Formato: Online Artículo Texto
Lenguaje:English
Publicado: John Wiley & Sons, Inc. 2021
Materias:
Acceso en línea:https://www.ncbi.nlm.nih.gov/pmc/articles/PMC8764476/
https://www.ncbi.nlm.nih.gov/pubmed/34854172
http://dx.doi.org/10.1002/hbm.25706
Descripción
Sumario:Brain iron dyshomeostasis disrupts various critical cellular functions, and age‐related iron accumulation may contribute to deficient neurotransmission and cell death. While recent studies have linked excessive brain iron to cognitive function in the context of neurodegenerative disease, little is known regarding the role of brain iron accumulation in cognitive aging in healthy adults. Further, previous studies have focused primarily on deep gray matter regions, where the level of iron deposition is highest. However, recent evidence suggests that cortical iron may also contribute to cognitive deficit and neurodegenerative disease. Here, we used quantitative susceptibility mapping (QSM) to measure brain iron in 67 healthy participants 18–78 years of age. Speed‐dependent (fluid) cognition was assessed from a battery of 12 psychometric and computer‐based tests.
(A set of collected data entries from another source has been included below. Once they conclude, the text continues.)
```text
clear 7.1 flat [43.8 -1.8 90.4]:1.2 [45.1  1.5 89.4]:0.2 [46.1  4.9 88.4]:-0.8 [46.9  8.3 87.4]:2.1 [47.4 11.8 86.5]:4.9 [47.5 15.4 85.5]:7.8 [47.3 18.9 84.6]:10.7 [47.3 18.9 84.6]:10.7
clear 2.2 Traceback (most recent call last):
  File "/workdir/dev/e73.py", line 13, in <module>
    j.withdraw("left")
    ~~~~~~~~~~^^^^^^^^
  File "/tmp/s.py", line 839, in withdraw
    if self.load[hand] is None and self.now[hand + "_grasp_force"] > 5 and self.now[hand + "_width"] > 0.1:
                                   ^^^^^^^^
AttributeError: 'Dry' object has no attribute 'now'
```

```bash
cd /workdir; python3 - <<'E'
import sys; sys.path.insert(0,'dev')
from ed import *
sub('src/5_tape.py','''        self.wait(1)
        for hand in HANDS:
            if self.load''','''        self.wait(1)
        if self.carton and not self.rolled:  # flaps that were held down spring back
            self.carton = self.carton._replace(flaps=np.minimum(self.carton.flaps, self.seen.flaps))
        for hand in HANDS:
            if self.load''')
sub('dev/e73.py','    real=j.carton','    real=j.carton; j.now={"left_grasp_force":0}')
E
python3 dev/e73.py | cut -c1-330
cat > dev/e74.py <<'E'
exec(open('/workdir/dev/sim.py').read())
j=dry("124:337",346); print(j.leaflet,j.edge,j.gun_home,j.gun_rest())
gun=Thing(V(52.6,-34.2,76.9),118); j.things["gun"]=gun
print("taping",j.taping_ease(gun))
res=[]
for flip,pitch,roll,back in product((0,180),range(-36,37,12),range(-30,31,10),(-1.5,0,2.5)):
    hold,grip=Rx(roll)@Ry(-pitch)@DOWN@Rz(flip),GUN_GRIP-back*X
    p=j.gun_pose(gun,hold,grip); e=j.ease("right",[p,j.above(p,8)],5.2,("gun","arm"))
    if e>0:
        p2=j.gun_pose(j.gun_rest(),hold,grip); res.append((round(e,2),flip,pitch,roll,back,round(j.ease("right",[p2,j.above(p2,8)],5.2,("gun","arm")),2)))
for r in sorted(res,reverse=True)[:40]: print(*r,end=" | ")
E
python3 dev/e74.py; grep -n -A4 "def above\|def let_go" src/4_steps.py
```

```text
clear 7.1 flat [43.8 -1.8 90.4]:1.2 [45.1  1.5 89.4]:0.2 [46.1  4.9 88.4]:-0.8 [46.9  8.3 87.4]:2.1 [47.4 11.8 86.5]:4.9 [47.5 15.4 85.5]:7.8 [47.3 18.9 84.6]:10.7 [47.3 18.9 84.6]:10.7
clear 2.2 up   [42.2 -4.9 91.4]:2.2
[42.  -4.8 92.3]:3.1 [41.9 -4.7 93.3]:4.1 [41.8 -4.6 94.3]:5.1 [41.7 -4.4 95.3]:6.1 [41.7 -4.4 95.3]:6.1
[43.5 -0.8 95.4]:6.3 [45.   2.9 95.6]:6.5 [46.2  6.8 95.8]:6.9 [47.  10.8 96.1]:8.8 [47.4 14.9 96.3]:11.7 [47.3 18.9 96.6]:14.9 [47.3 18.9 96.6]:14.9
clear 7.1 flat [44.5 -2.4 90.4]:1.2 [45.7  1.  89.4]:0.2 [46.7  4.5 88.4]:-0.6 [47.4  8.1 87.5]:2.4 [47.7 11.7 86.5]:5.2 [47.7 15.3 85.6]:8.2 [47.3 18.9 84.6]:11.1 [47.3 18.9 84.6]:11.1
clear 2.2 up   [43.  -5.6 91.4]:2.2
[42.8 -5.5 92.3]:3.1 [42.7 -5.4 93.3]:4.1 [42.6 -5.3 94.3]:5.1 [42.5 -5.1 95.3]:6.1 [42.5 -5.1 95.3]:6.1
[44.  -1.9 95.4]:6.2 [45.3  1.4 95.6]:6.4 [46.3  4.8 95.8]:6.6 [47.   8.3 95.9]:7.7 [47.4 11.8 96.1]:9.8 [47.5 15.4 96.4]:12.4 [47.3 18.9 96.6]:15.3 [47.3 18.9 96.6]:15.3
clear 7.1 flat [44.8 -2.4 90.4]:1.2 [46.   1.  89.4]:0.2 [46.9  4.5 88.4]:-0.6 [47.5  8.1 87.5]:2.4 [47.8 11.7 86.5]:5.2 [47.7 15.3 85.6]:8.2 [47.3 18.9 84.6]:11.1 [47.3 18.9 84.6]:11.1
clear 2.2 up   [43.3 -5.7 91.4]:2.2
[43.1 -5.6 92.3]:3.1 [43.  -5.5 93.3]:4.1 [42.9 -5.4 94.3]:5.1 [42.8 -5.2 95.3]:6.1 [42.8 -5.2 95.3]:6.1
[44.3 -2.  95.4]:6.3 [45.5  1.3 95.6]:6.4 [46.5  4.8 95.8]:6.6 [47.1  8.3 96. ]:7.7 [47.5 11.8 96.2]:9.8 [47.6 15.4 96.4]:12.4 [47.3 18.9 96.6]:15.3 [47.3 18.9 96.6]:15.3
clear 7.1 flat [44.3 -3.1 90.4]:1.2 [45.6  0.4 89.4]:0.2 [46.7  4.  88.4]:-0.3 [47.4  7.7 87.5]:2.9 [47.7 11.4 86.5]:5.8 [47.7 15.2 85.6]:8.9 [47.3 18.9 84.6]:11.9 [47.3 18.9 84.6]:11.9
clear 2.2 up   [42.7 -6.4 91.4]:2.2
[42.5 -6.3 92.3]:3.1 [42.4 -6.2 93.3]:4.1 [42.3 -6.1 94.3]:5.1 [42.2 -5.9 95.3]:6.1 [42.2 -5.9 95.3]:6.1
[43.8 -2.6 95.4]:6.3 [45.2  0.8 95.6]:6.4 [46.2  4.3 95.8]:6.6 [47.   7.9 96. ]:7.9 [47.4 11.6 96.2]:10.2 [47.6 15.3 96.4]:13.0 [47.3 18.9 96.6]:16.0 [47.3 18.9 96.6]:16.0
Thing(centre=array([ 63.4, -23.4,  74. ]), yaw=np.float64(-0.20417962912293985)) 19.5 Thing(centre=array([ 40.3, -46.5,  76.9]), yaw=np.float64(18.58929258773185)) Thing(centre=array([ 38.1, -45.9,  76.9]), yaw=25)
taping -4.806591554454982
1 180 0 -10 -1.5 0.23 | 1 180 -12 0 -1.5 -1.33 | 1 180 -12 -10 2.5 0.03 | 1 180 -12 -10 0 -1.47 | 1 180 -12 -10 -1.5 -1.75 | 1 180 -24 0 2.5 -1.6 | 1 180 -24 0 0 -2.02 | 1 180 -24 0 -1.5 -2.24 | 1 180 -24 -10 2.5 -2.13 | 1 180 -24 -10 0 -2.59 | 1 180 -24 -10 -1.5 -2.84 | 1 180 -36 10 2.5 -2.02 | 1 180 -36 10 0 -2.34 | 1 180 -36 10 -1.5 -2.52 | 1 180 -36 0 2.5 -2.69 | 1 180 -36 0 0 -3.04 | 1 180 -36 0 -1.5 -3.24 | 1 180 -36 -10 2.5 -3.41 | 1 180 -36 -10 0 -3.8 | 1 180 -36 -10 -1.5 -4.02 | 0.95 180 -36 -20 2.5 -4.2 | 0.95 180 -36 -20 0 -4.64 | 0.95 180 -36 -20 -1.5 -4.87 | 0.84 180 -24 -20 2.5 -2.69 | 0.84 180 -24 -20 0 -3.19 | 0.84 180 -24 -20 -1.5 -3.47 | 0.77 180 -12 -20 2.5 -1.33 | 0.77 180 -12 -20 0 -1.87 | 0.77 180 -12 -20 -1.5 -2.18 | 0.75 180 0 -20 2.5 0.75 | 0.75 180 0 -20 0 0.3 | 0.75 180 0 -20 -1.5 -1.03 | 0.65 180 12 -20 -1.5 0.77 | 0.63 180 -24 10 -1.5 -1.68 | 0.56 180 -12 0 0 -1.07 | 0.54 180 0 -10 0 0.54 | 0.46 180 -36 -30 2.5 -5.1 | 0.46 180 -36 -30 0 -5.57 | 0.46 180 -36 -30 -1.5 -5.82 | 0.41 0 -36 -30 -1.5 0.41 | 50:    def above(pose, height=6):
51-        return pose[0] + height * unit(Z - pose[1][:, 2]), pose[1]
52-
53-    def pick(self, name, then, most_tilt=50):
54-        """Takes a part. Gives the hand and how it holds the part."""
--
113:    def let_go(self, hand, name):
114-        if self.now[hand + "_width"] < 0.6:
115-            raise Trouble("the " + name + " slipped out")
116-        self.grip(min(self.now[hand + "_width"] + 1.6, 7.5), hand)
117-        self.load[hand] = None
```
From voxelwise QSM analyses, we found that QSM susceptibility values were negatively associated with fluid cognition in the right inferior temporal gyrus, bilateral putamen, posterior cingulate gyrus, motor, and premotor cortices. Mediation analysis indicated that susceptibility in the right inferior temporal gyrus was a significant mediator of the relation between age and fluid cognition, and similar effects were evident for the left inferior temporal gyrus at a lower statistical threshold. Additionally, age and right inferior temporal gyrus susceptibility interacted to predict fluid cognition, such that brain iron was negatively associated with a cognitive decline for adults over 45 years of age. These findings suggest that iron may have a mediating role in cognitive decline and may be an early biomarker of neurodegenerative disease.